Deutschsprachige quellengebundene Ausgabe
Richard Glücks
Richard Glücks war Inspekteur der Konzentrationslager und Leiter der Amtsgruppe D des WVHA. Das Profil rekonstruiert Funktion und Handlungsspielraum im dokumentierten Tätigkeitsgebiet (zentrale Verwaltung des SS-Konzentrationslagersystems) anhand des Amtes, von Entscheidungen, Aufsicht oder operativem Handeln. Es schreibt nicht sämtliche Verbrechen einer Institution oder Region einer einzelnen Person zu.
Gesicherte Befunde
- Glücks wurde am 15. November 1939 Inspekteur der Konzentrationslager, nachdem er als Stabschef Theodor Eickes gedient hatte.
- Im Februar 1940 schlug er die ehemalige Kaserne in Oświęcim als Standort für ein neues Lager vor und übermittelte den Befehl zur Errichtung von Auschwitz unter Rudolf Höss.

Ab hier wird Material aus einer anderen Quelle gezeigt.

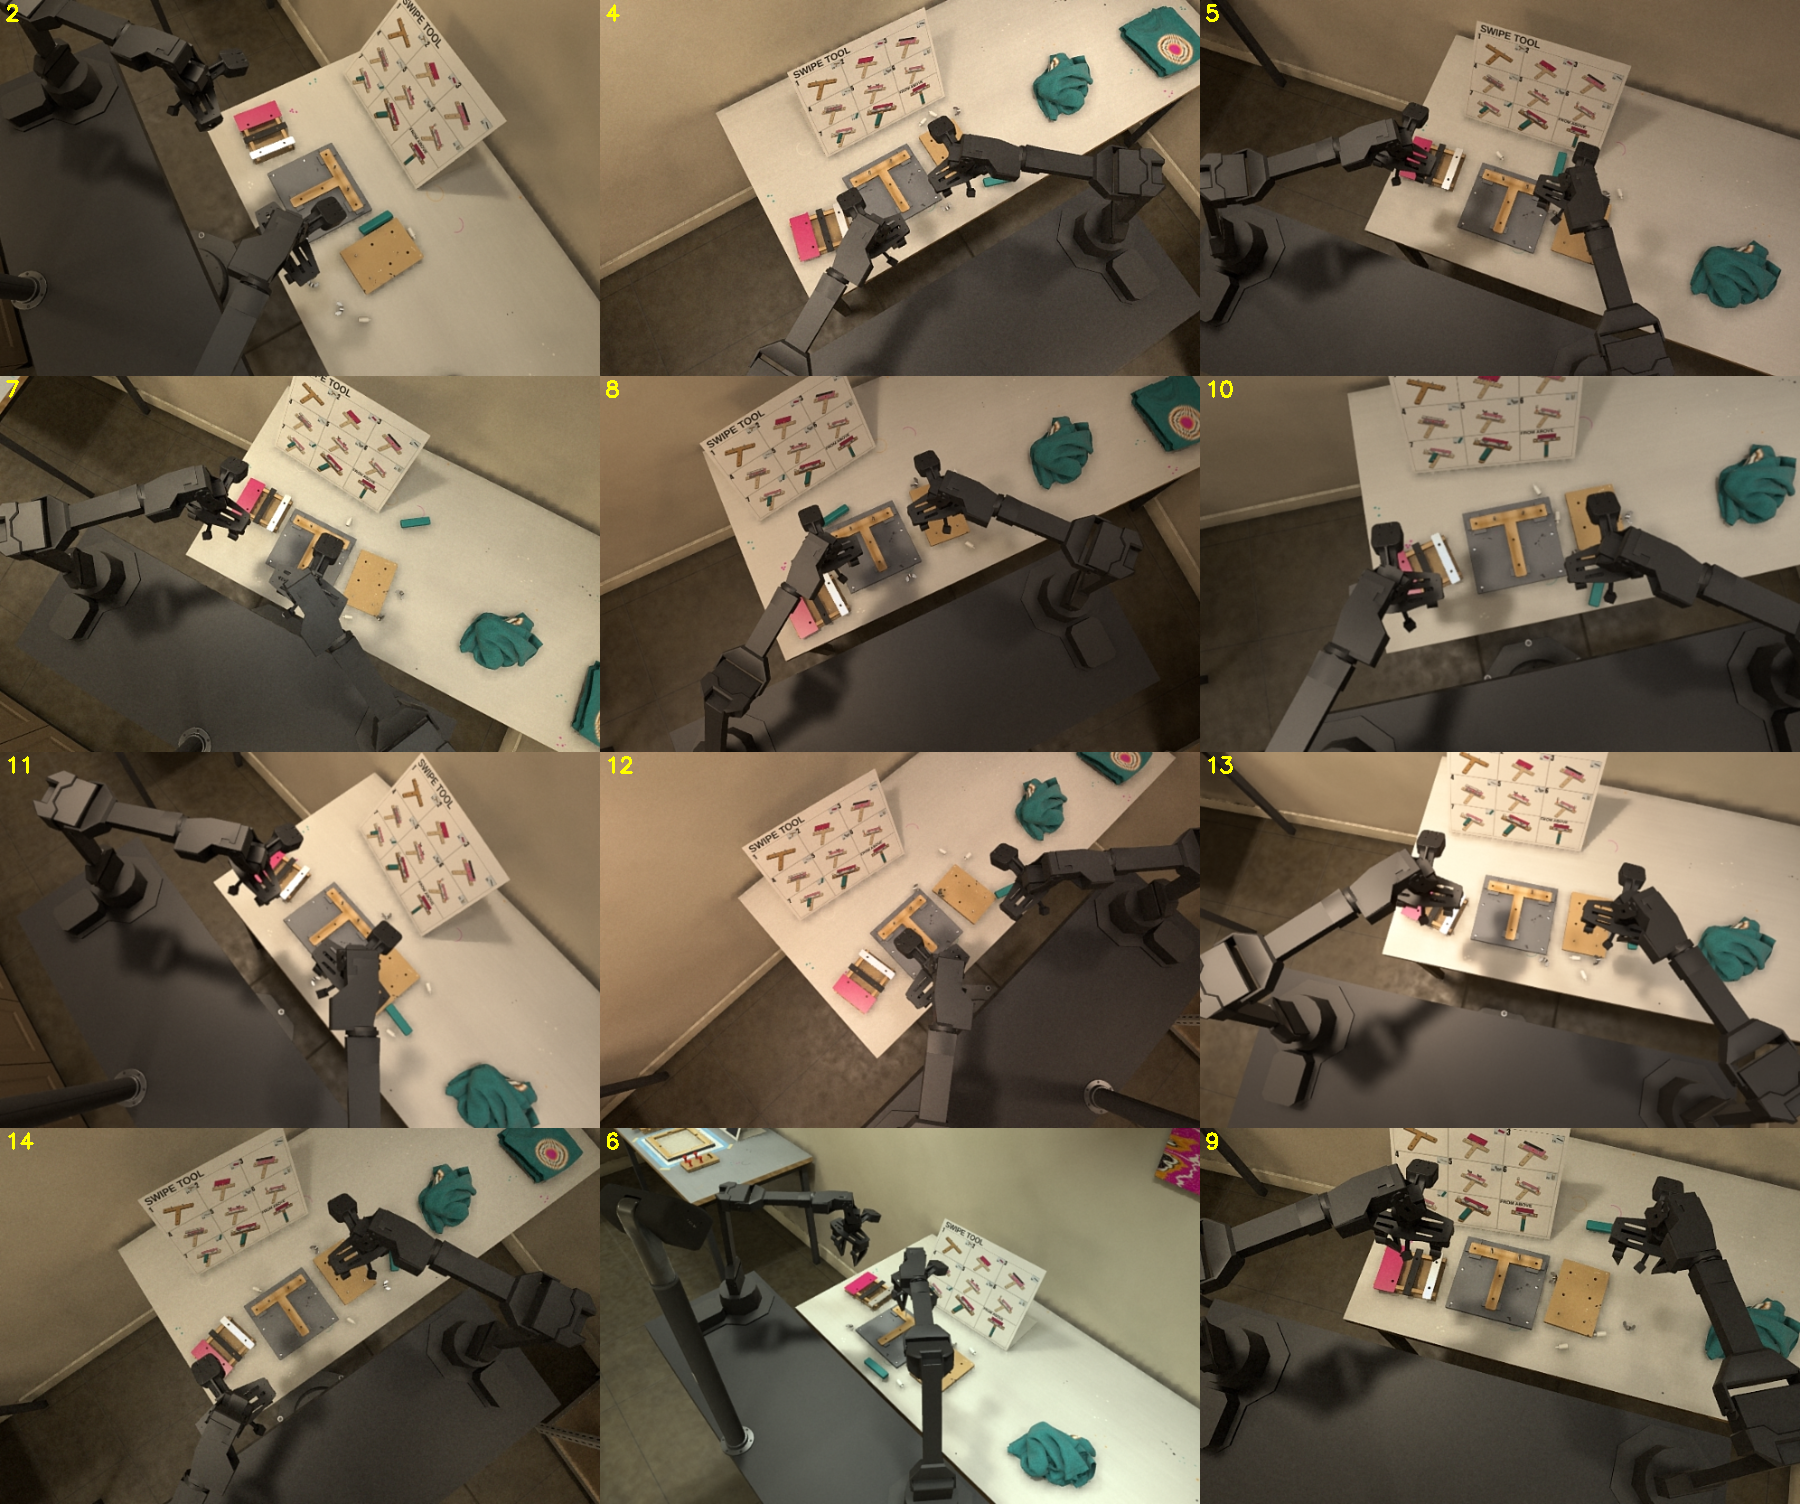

- Ab 1942 leitete er die Amtsgruppe D des WVHA und erteilte Lagerkommandanten Weisungen zu Zwangsarbeit, Selektionen, Krematorien und dem Zugang zu Gefangenen für Experimente.
Stellung in der Verantwortungskette
Glücks war das zentrale Aufsichtsglied zwischen WVHA-Politik und einzelnen Lagerkommandanten. Sein Amt ersetzte nicht die Handlungsmacht Pohls, der Lagerkommandanten, des medizinischen Personals oder der Arbeitgeber.
Zentrale Ereignisse und Mechanismen
- Ernennung zum Inspekteur der Konzentrationslager, 15. November 1939
- Auswahl und Errichtung des Standorts Auschwitz, 1940
- Eingliederung der Inspektion in das WVHA als Amtsgruppe D, 1942
Der Kreis beschreibt Macht, Funktion und Handlungsmacht. Mehrere Profile können verschiedene Teile derselben Verfolgungskette erfassen; Opferzahlen auf Profilebene dürfen daher nicht addiert werden.
Aufarbeitung nach 1945
Glücks stand nie vor Gericht. Die meisten Darstellungen besagen, dass er am 10. Mai 1945 in Flensburg-Mürwik durch Zyankalivergiftung starb; sein Vorgesetzter Oswald Pohl sowie Lagerkommandanten, darunter Rudolf Höss, wurden später verfolgt.
Grenzen der Quellenlage
Die berichteten Umstände von Glücks' Tod sind weniger gesichert als sein Kriegsamt. Das Profil schreibt nicht alle Verbrechen aller Konzentrationslager einer persönlichen Weisung von ihm zu.
Quellen
Die Quellengrundlage verbindet institutionelles, archivalisches, prozessbezogenes oder wissenschaftliches Material von mindestens zwei unabhängigen Herausgebern.